440 International Those Were the Days
June 27

Events - June 27
1787 - Edward Gibbon completed "The Decline and Fall of the Roman Empire".

1884 - Lawrence Corcoran pitched his third no-hit baseball game, leading Chicago to a 6-0 win over Providence. Corcoran set a baseball record for no-hitters for the feat.

1885 - Chichester Bell and Charles S. Tainter applied for a patent for the gramophone. The patent was granted on May 4, 1886.

1949 - "Captain Video and His Video Rangers" premiered on the Dumont Television Network. Captain Video was initially played by Richard Coogan. The voice of radio’s "Green Hornet", Al Hodge, replaced Coogan in 1951. Don Hastings played the roll of the ranger until the series ended in 1955. Maybe, if you check the basement or the attic, you’ll find your Captain Video decoder ring. Now’s the time to use it, kids!

1955 - The first "Wide Wide World" was broadcast on NBC-TV. Dave Garroway, of the "Today" show, was the program host.

1958 - After nearly three years on NBC-TV, "Matinee Theatre" was seen for the final time. And a good thing, too. Critics called the show one of the most successful failures in theatrical history.

1959 - "West Side Story", with music by Leonard Bernstein, closed after 732 performances on Broadway. The show remains one of the brightest highlights in the history of the Great White Way.

1962 - Two albums of melancholy music by Jackie Gleason received gold record honors. "Music, Martinis and Memories" and "Music for Lovers Only" got the gold. Both were issued by Capitol Records in Hollywood.

1963 - Brenda Lee inked a new recording contract with Decca Records. She was guaranteed one million dollars over the following 20 years.

1964 - Ernest Borgnine and Ethel Merman were married. It did not turn out to be one of Hollywood’s most enduring marriages. The couple broke up 32 days later.

1969 - New York City police, attempting to serve a search warrant, charged into the well-known gay hangout, the Stonewall Inn. Events quickly got out of hand. Police ejected customers, managers, bouncers. Everyone got booted outside onto the sidewalk. The crowd became increasingly unruly and someone threw a bottle at the police. The plain-clothes police team was trapped inside the bar for over two hours before the the NYPD Tactical Patrol Force arrived and drove the mob from in front of the Stonewall. Police arrested and jailed many of the chanting gays. For the next few nights, the Stonewall Inn became the focal point of gay protests. The gay community began to organize and form committees to bring about change. Many feel that the Gay Liberation Movement had its beginnings with the Stonewall Inn Riots. (See 1999 below.)

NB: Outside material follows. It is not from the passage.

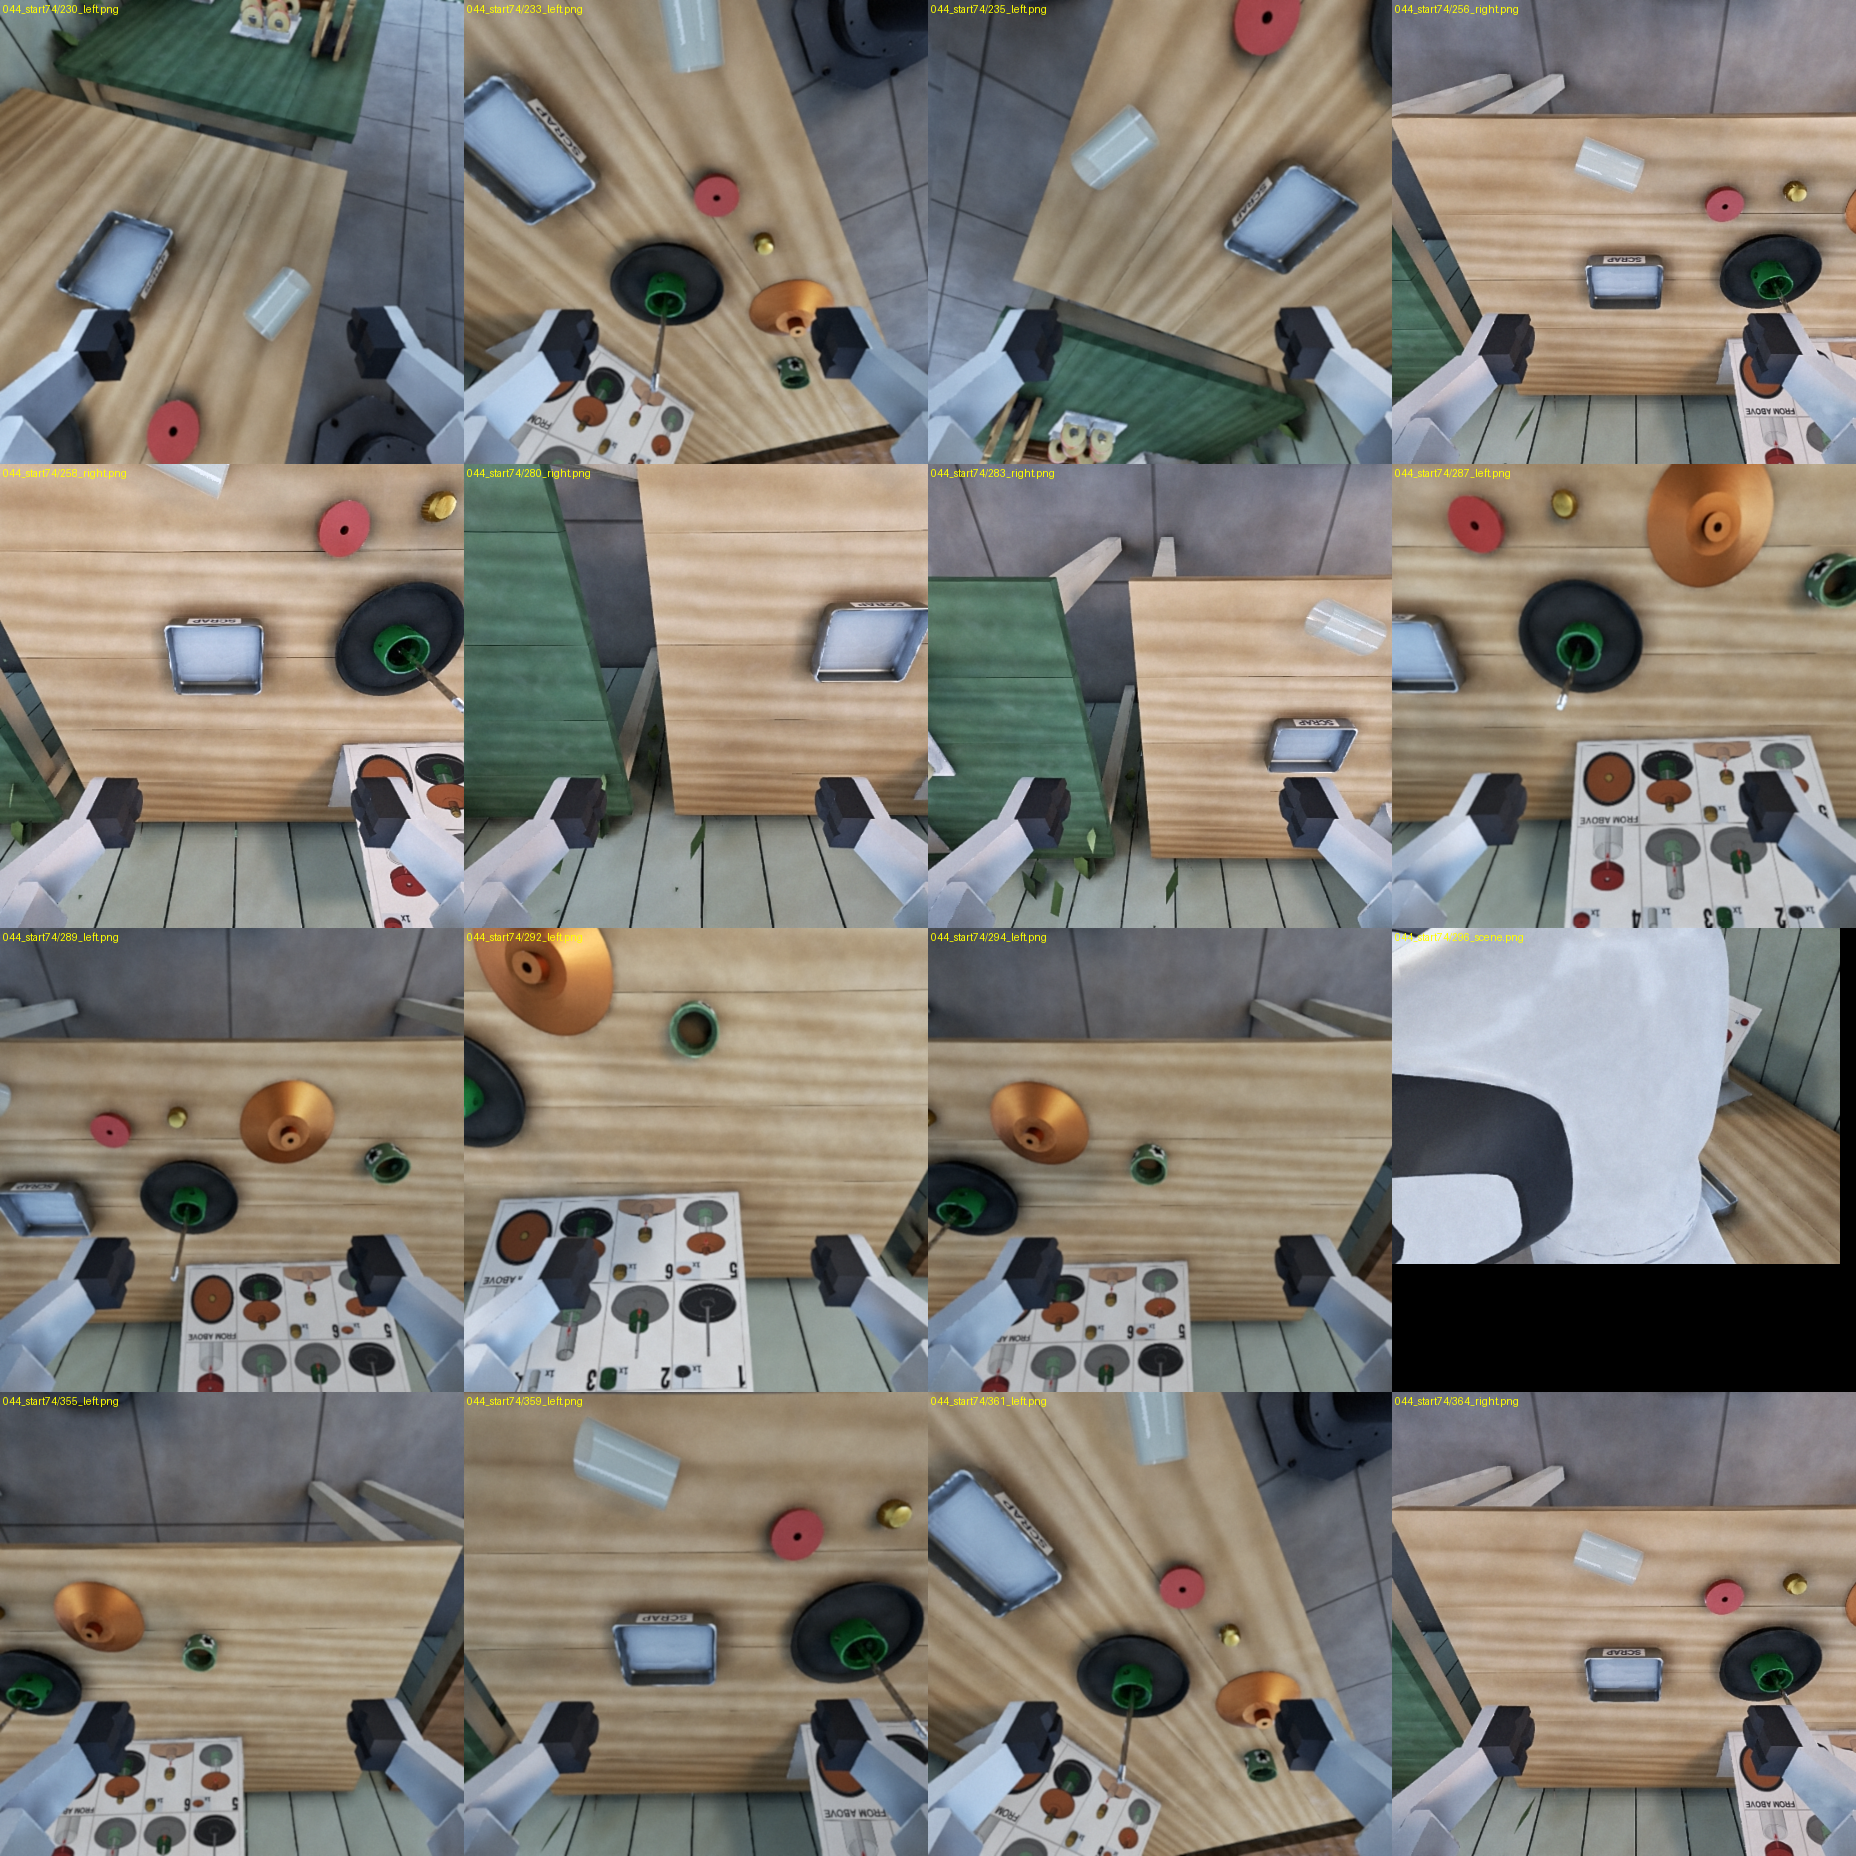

1970 - The Jackson 5: Marlon, Tito, Jackie, Randy and Michael, jumped to number one on the music charts with "The Love You Save". The song stayed at the top of the charts for two weeks. It was the third of four number one hits in a row for the group. The other three were: "I Want You Back", "ABC" and "I’ll Be There". In 15 years (from 1969 to 1984), The Jackson 5/Jacksons had 23 hits, scored two platinum singles ("Enjoy Yourself" and "Shake Your Body [Down to the Ground]") and one gold record ("State of Shock").

1971 - Promoter Bill Graham closed the Fillmore East in New York City. It was a spin-off of San Francisco’s legendary rock ’n’ roll palace, Fillmore West (closed several days later). The Allman Brothers and J. Geils Band were among those performing on the final night. The New York City landmark and its San Francisco sister hosted just about every major rock group of the 1960s.

1972 - Bobby Hull signed a 10-year hockey contract for $2,500,000, as he became a player and coach of the Winnipeg Jets of the World Hockey Association.

1975 - Sonny and Cher (Bono) called it quits as husband and wife. They were divorced soon after their CBS-TV variety show was canceled. Sonny went on to become mayor of Palm Springs and then a U.S. Congressman from California. (He was killed Jan. 5, 1998 in a skiing accident.) Cher married rocker Gregg Alman just days after saying “bye-bye” to Sonny. She continued her recording career and became an Academy Award-winning actress.

1980 - The the "National Anthem Act", making "O Canada" Canada's national anthem, was unanimously accepted by the House of Commons and the Senate. Royal assent was also given this day. "O Canada", written by Calixa Lavallee and Adolphe-Basile Routhier, was officially proclaimed Canada's national anthem on July 1, 1980.

1981 - "Hi Infidelity", by REO Speedwagon, was replaced at number one by the LP, "Mistaken Identity", by singer Kim Carnes. "Hi Infidelity" had been number one on the album charts for 14 weeks.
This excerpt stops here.